Lorenzo Flores Amaya hid his wife Josefina and daughter Xiomara, then just 2-years-old, in a hole in the ground, promising to return. But he was killed in the subsequent gun battle between the government troops and the Farabundo Marti (FMLN) guerrillas he was fighting for.

The soldiers found his wife and daughter, and police officers in San Vicente removed the little girl from her mother.
“A policeman took her away from me and I never saw her again,” Josefina said. Xiomara was later passed on to another family. “I can remember very little,” she said.

“But I know that a police officer stole me and gave me to my adoptive mother. She baptised me under the name Carolina.”

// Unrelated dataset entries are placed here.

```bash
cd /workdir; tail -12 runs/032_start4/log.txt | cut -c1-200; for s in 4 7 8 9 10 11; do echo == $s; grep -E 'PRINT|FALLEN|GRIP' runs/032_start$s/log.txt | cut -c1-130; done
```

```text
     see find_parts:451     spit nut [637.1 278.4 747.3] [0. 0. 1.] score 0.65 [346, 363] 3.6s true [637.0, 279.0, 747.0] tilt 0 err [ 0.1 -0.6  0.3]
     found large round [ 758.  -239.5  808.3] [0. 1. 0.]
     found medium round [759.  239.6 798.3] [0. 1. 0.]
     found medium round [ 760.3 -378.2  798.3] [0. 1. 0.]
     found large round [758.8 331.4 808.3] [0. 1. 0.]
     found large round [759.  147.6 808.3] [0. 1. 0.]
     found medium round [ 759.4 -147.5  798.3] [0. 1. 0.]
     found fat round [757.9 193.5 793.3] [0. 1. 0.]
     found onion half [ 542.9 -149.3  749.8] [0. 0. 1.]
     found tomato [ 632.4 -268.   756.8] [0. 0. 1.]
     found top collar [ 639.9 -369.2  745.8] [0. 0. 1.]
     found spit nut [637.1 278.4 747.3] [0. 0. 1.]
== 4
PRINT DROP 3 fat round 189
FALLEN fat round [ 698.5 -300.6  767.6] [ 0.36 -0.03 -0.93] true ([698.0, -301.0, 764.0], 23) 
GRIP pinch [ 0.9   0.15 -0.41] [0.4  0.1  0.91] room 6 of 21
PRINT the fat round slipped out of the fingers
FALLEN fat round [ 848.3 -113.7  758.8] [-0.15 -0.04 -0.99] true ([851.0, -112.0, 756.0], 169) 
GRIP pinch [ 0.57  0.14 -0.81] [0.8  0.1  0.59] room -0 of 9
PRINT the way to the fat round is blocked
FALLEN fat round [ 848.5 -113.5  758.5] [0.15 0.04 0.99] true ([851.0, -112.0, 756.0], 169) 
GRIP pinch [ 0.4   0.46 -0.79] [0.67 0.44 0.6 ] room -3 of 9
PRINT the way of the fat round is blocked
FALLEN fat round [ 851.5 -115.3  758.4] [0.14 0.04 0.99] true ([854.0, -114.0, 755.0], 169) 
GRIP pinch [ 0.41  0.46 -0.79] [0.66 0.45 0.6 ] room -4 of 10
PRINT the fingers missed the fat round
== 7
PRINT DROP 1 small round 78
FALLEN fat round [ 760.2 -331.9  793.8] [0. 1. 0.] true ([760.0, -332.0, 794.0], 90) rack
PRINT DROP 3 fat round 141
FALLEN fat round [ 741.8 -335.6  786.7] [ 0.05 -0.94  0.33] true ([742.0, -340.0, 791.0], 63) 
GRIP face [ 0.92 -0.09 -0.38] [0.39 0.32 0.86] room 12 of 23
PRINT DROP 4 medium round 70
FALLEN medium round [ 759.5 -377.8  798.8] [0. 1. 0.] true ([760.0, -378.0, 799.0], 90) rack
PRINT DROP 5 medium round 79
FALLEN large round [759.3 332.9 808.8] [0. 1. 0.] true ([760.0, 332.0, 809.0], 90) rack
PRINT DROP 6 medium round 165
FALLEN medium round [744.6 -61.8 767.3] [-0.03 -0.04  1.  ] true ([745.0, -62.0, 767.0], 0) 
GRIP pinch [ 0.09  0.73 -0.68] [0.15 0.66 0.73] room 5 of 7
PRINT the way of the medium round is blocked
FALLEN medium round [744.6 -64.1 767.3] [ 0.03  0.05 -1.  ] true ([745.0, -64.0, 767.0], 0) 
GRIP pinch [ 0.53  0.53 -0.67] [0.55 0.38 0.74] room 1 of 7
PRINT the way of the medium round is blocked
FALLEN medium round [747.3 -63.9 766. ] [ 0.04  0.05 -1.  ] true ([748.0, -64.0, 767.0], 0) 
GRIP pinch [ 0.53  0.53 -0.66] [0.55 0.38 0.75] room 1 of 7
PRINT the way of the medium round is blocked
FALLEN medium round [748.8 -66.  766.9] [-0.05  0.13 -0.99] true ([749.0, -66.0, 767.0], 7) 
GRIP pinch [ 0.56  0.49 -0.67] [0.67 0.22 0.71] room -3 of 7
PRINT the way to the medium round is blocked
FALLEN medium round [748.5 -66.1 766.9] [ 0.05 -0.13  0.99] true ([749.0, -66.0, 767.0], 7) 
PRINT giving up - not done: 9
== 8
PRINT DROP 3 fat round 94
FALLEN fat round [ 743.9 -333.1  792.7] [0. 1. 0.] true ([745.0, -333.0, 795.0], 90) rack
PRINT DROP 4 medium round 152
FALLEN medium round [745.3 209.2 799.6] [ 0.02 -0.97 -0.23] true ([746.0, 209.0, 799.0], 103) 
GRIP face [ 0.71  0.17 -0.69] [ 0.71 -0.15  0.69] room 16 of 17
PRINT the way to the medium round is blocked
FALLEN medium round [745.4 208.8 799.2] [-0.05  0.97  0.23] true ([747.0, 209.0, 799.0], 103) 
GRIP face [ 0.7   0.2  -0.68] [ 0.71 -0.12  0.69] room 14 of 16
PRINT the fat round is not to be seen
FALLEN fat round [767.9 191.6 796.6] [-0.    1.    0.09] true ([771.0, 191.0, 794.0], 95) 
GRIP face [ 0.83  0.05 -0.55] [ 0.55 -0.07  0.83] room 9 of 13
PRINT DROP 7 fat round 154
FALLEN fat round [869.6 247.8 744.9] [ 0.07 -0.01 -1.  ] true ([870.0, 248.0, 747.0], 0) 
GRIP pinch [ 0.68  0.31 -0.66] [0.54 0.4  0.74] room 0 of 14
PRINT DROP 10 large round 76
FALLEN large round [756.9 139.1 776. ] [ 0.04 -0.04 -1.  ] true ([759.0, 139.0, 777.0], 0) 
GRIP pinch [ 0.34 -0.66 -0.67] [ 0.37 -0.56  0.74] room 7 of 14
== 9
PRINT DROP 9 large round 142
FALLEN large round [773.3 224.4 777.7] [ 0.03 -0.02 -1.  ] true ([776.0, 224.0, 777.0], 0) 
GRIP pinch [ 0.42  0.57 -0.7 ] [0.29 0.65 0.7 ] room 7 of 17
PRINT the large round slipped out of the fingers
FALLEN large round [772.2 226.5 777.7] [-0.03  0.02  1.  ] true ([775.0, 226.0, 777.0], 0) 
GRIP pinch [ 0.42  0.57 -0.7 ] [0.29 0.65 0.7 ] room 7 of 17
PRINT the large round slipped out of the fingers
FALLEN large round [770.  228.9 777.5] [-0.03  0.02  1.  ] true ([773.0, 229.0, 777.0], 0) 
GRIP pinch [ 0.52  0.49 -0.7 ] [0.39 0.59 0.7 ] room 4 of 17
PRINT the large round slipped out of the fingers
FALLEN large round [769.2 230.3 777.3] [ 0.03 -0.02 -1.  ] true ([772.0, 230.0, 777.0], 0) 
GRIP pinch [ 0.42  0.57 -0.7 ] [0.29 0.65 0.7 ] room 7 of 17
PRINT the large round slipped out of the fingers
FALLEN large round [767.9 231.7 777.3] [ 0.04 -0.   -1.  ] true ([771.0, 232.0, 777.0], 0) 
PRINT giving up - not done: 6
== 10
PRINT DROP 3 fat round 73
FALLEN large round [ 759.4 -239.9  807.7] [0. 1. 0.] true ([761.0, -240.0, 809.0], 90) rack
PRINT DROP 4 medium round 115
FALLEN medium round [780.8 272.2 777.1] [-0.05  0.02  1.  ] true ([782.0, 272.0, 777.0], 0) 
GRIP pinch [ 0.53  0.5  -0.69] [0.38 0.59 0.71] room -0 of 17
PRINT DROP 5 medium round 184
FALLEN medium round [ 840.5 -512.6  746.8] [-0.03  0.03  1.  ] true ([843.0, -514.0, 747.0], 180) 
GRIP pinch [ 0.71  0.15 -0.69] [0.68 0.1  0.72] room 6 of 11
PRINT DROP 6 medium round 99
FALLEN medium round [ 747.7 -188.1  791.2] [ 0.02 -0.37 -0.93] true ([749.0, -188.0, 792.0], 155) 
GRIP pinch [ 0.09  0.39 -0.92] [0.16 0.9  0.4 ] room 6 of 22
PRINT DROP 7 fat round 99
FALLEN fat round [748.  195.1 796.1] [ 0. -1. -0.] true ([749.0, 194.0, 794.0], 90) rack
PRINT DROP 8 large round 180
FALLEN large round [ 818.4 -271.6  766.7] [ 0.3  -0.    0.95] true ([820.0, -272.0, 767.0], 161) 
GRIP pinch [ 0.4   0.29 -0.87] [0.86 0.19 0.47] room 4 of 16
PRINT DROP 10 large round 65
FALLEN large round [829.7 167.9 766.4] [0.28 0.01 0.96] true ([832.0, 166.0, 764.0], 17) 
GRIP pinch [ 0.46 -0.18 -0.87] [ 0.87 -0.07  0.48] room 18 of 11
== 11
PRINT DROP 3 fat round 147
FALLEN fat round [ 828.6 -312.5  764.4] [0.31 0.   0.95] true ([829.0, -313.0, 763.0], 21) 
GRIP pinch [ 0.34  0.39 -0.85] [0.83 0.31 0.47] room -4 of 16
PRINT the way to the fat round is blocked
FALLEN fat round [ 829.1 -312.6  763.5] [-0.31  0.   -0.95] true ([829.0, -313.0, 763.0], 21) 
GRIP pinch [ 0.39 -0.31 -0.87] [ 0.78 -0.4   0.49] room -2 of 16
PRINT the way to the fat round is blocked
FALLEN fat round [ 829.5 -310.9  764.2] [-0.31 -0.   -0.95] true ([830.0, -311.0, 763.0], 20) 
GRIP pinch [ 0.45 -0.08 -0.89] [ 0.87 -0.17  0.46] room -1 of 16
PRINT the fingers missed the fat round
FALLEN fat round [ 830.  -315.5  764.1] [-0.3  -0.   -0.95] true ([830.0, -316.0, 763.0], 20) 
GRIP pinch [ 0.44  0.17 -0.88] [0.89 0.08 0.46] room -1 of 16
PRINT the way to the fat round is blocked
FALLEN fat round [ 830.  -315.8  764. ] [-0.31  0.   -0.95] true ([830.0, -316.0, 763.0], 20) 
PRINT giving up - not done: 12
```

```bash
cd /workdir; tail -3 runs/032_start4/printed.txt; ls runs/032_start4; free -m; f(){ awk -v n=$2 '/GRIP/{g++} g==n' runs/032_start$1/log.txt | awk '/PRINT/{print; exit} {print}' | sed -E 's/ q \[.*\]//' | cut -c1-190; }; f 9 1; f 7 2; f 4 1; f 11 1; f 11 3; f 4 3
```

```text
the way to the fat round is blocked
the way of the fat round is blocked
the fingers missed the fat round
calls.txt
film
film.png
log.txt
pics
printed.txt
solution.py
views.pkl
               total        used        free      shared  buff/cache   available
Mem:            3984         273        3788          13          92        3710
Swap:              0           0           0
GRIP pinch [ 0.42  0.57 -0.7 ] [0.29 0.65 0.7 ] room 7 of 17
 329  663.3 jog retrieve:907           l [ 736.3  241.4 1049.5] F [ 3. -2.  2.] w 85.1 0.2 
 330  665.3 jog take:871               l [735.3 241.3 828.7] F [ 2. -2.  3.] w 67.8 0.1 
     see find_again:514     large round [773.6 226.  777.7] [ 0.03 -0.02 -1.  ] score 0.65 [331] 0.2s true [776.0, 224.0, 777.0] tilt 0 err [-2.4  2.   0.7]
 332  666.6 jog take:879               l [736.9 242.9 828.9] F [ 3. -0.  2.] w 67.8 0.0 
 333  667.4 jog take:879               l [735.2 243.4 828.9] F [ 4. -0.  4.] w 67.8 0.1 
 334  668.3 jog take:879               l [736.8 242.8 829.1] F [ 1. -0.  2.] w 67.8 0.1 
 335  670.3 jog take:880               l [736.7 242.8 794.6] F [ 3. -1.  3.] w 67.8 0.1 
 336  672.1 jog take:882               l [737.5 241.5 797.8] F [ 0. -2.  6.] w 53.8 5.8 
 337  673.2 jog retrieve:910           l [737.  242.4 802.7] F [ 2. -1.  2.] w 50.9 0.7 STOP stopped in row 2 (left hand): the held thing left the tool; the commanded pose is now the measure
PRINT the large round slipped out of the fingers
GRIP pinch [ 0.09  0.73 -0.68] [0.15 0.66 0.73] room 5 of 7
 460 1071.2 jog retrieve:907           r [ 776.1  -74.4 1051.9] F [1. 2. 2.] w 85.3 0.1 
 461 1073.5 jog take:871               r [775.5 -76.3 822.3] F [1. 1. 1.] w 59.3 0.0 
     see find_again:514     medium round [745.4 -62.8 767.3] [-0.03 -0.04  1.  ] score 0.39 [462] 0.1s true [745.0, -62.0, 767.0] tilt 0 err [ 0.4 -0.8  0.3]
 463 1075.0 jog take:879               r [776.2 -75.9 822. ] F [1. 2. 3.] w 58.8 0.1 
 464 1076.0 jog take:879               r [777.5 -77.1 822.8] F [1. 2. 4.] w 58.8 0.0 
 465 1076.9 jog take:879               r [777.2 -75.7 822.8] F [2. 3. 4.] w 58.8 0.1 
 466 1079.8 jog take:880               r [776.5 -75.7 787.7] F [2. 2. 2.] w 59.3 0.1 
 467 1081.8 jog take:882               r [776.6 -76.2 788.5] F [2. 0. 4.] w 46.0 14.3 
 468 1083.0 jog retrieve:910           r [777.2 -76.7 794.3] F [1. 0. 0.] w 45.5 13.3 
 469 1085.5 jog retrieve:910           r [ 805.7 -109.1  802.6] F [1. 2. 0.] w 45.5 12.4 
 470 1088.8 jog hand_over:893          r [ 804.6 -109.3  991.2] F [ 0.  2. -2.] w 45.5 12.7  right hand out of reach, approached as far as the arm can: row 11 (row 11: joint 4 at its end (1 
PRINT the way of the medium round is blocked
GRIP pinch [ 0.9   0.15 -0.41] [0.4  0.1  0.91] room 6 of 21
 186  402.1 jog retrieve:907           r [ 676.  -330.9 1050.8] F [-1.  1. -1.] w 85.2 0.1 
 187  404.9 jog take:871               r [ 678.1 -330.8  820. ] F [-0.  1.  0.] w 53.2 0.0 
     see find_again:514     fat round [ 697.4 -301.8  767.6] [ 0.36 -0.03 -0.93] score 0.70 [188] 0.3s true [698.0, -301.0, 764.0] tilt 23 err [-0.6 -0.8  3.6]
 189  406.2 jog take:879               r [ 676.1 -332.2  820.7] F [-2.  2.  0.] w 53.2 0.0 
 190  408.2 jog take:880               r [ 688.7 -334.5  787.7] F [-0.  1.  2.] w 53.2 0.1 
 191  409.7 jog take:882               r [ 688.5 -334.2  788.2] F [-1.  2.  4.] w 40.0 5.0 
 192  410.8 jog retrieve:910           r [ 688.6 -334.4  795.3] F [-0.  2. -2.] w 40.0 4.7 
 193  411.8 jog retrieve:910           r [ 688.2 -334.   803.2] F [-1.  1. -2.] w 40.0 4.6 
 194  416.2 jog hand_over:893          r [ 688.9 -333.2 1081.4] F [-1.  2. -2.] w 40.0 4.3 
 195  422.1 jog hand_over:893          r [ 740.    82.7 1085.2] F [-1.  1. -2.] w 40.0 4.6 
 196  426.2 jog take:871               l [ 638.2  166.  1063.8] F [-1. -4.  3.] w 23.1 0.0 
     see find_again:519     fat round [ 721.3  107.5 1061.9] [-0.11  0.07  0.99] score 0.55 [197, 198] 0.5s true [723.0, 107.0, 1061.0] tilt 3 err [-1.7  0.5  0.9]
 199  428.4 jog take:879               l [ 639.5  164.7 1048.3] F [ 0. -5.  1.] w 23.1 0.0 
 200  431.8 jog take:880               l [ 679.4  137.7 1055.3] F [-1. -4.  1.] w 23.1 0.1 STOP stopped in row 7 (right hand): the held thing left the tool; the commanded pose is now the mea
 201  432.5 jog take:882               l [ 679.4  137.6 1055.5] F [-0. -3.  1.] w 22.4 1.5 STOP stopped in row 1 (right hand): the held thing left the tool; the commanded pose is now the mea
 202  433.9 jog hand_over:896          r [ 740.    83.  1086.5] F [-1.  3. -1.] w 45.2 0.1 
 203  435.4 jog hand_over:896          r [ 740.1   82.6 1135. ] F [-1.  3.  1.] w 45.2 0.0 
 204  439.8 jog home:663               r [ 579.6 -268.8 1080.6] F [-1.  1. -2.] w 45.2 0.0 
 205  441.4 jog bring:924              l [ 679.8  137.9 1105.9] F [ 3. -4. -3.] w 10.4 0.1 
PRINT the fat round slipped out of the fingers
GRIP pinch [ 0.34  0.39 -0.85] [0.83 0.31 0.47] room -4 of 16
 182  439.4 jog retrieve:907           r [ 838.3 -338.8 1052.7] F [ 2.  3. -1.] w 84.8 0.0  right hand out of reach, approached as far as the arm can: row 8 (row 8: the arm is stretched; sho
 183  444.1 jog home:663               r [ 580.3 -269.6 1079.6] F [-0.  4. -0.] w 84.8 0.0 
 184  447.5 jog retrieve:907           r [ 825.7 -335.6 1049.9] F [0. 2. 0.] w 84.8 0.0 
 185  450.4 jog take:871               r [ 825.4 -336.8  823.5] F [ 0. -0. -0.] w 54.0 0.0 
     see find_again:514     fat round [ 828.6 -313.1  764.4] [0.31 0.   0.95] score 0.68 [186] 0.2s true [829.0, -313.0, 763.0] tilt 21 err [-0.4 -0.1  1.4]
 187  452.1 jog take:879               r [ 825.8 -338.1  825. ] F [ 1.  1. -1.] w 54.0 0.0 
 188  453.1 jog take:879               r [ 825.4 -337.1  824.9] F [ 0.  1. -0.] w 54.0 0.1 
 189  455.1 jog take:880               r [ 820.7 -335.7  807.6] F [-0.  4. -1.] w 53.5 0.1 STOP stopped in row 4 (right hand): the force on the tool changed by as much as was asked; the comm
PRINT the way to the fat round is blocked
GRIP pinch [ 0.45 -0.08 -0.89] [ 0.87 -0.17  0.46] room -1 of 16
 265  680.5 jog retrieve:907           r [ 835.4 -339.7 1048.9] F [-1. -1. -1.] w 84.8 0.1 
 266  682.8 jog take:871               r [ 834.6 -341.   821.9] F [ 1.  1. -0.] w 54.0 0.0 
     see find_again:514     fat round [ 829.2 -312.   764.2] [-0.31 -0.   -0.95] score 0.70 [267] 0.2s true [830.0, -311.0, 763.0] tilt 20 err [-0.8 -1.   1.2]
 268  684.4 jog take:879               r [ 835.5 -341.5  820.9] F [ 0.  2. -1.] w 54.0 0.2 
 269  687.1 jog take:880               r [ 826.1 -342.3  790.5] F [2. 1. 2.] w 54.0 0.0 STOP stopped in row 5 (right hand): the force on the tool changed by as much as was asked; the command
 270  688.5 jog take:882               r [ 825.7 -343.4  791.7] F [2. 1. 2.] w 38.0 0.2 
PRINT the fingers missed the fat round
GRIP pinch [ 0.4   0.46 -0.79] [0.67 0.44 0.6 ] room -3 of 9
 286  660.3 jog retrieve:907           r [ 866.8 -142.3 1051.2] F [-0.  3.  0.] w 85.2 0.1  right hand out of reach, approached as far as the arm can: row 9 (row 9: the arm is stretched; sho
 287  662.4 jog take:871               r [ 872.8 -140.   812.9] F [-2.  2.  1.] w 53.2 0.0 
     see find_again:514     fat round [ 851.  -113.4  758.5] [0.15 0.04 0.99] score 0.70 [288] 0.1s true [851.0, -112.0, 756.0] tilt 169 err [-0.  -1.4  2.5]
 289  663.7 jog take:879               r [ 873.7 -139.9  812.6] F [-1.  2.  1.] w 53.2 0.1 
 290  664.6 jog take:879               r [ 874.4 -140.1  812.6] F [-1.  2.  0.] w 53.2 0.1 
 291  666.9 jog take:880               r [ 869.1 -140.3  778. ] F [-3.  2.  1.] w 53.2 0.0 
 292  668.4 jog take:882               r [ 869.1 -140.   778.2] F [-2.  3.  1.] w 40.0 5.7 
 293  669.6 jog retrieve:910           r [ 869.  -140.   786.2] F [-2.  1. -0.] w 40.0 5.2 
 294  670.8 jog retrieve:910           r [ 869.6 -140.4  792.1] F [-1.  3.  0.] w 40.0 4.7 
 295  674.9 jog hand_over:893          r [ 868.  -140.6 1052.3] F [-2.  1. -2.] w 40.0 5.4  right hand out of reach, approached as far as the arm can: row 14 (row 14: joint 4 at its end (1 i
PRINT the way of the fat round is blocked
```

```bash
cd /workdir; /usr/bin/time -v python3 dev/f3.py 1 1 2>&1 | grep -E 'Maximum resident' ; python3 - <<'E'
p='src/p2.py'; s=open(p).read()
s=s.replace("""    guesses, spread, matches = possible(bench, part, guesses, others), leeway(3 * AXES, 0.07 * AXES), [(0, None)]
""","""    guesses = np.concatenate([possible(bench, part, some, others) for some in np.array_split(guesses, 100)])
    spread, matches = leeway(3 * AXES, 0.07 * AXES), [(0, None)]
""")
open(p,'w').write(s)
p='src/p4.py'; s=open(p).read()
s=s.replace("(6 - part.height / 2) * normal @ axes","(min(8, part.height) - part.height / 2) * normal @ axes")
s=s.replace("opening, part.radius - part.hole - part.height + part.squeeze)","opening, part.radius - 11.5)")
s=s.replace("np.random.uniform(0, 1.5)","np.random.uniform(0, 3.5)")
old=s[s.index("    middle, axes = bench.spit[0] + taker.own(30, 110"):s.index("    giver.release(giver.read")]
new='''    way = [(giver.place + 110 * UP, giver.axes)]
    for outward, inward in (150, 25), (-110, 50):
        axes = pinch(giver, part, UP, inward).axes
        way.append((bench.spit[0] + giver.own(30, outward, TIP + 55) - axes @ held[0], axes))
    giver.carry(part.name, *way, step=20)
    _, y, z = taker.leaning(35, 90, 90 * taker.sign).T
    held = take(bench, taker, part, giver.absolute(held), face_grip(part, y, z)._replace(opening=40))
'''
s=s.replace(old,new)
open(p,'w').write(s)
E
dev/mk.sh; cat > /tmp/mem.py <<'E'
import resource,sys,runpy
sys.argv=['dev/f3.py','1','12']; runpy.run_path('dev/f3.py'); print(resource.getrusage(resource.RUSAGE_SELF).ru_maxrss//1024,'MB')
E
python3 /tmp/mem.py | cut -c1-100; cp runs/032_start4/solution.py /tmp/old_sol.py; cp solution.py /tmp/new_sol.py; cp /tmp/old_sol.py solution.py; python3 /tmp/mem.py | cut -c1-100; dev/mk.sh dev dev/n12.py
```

The little girl grew up with her new family in Santa Ana in the west of El Salvador. “I had a normal life with my adoptive mother. She died four years ago,” Xiomara said.

“I am now married, have three children and dedicate myself to taking care of them.” Josefina and Xiomara were reunited by the organisation Pro Busqueda, which was founded in 1993 by the Jesuit priest Jon Cortina to look for children kidnapped during the 1980-92 civil war.

A DNA test confirmed that Josefina and Xiomara, who look very similar, are indeed mother and daughter. Pro Busqueda has collected information on around 800 child abductions and cleared up some 300 so far.

Child abduction was part of the scorched earth strategy of Salvadorean government forces during the 12-year war.

The aim was to demoralise the communities they saw as providing a “social basis” for the guerrillas, although around 10% of the abductions were carried out by the rebels themselves, according to Pro Busqueda. Josefina and her daughter now plan to make up for lost time.

“Now that I have got to know my mother and my brothers and sisters, I want to catch up on the times I have missed,” Xiomara said. “Thank God we can do that now.”